ANTOINE SAMAL THIAKANE SACRÉ 25E SACUUR : LE NOUVEAU GARDIEN DE LA MER À JOAL-FADIOUTH

Joal-Fadiouth, Sénégal — Dans une ambiance empreinte de solennité et de ferveur populaire, Antoine Diogoy Samal Thiakane, âgé de 94 ans, a été intronisé vendredi dernier 25e Sacuur, Roi de la mer, selon la tradition ancestrale sérère de Joal-Fadiouth, dans le département de Mbour. Il succède ainsi à son prédécesseur décédé en 2021, à l’issue d’une longue attente dictée par les cycles de la marée et les signes des anciens.
La cérémonie, riche en symboles et rituels, s’est tenue sur la place publique de l’île aux coquillages, en présence des autorités traditionnelles, des familles royales, des habitants et d’invités venus de divers horizons. Le roi et la reine, vêtus de blanc, ont été assis face à l’Est — direction du soleil levant — pour signifier l’entrée dans une ère de lumière, de sagesse et de renouveau spirituel.
“Le Sacuur joue le rôle de pasteur. Il est l’intercesseur entre la mer et les hommes, chargé d’implorer les forces marines pour une mer paisible et riche en ressources”, a déclaré Ambroise Sarr, président de la lignée maternelle Jahanoora Njare Sarr, d’où est issu le nouveau roi.

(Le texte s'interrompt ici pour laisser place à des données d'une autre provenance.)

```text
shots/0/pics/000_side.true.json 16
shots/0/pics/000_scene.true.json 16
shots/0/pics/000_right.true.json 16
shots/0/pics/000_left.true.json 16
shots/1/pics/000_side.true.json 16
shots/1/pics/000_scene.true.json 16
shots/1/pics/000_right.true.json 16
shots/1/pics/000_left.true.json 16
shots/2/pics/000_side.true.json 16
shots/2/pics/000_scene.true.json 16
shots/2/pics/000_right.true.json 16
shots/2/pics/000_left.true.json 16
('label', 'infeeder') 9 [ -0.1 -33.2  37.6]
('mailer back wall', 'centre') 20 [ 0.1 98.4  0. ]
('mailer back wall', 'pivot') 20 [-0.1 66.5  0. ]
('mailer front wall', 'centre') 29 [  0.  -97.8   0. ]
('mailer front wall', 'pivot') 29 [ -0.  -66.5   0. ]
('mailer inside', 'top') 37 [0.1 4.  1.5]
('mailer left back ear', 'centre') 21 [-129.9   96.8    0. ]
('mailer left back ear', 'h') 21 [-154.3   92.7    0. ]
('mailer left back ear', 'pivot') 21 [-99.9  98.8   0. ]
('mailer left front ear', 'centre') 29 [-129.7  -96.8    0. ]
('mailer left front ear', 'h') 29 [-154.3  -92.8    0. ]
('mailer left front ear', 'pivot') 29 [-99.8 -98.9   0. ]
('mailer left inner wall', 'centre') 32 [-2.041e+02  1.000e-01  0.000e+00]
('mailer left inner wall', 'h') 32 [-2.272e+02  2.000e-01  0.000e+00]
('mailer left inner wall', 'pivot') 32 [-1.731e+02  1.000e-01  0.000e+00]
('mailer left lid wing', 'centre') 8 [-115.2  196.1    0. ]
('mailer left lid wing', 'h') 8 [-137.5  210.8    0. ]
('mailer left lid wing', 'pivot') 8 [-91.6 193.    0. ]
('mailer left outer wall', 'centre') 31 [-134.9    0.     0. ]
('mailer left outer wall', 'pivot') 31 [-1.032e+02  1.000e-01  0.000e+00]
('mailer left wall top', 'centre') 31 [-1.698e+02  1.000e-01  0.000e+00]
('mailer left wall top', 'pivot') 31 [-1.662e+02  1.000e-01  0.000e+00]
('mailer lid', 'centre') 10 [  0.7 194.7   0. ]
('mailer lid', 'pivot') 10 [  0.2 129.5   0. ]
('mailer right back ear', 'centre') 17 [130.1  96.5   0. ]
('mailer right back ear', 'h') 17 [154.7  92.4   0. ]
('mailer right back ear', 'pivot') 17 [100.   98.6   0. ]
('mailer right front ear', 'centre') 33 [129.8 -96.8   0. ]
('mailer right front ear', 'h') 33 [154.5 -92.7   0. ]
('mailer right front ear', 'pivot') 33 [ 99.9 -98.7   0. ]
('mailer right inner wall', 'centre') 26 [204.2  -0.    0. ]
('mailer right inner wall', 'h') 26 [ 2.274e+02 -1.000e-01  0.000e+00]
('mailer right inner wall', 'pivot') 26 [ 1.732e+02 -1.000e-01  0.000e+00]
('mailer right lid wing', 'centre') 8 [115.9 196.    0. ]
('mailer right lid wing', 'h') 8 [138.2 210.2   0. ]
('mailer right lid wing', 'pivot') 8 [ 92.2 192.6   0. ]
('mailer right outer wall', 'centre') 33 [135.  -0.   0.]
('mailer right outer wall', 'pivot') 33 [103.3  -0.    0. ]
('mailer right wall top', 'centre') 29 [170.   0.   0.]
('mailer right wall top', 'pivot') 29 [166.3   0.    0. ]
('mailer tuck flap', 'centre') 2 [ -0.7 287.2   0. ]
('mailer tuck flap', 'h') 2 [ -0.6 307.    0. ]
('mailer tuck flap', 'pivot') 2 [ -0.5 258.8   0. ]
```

Une fonction spirituelle et écologique
Dépositaire d’un pouvoir sacré transmis par Rog Seen, le Dieu suprême dans la tradition sérère, le Sacuur incarne un lien spirituel fort entre la communauté et l’océan. Sa mission : protéger les populations contre les dangers de la mer, favoriser une pêche abondante et veiller à une exploitation durable des ressources marines.
Dans une procession rythmée par les tam-tams et les chants, le roi nouvellement sacré s’est dirigé vers l’océan, suivi d’une foule en liesse. Arrivé devant l’eau, il a plongé une carpe et des mollusques, contenus dans une calebasse, comme offrande et appel à la prospérité.
“Ces gestes marquent son pacte avec la mer. Désormais, selon la coutume, il ne pourra plus toucher l’eau de la mer de ses propres mains”, confie Ambroise Sarr.
Préserver l’identité et l’environnement
Dans une région confrontée à la surpêche et à la raréfaction des ressources halieutiques, cette intronisation revêt une signification toute particulière. Elle symbolise non seulement la perpétuation d’un héritage spirituel millénaire, mais aussi la mobilisation des communautés locales autour de la préservation de l’environnement maritime.
Alors que le Sénégal moderne cherche à conjuguer tradition et développement, des figures comme le Sacuur réapparaissent dans l’espace public. À Fadiouth, commune insulaire peuplée de musulmans, de chrétiens et d’adeptes des religions traditionnelles, cette cérémonie incarne une réconciliation entre passé et présent, entre croyances ancestrales et enjeux contemporains.
Sous les acclamations de centaines de personnes massées sur le pont de bois menant à l’île, Antoine Samal Thiakane, le regard embué, a contemplé une dernière fois l’océan — désormais sous sa protection spirituelle. Un roi, gardien d’un peuple et d’un patrimoine.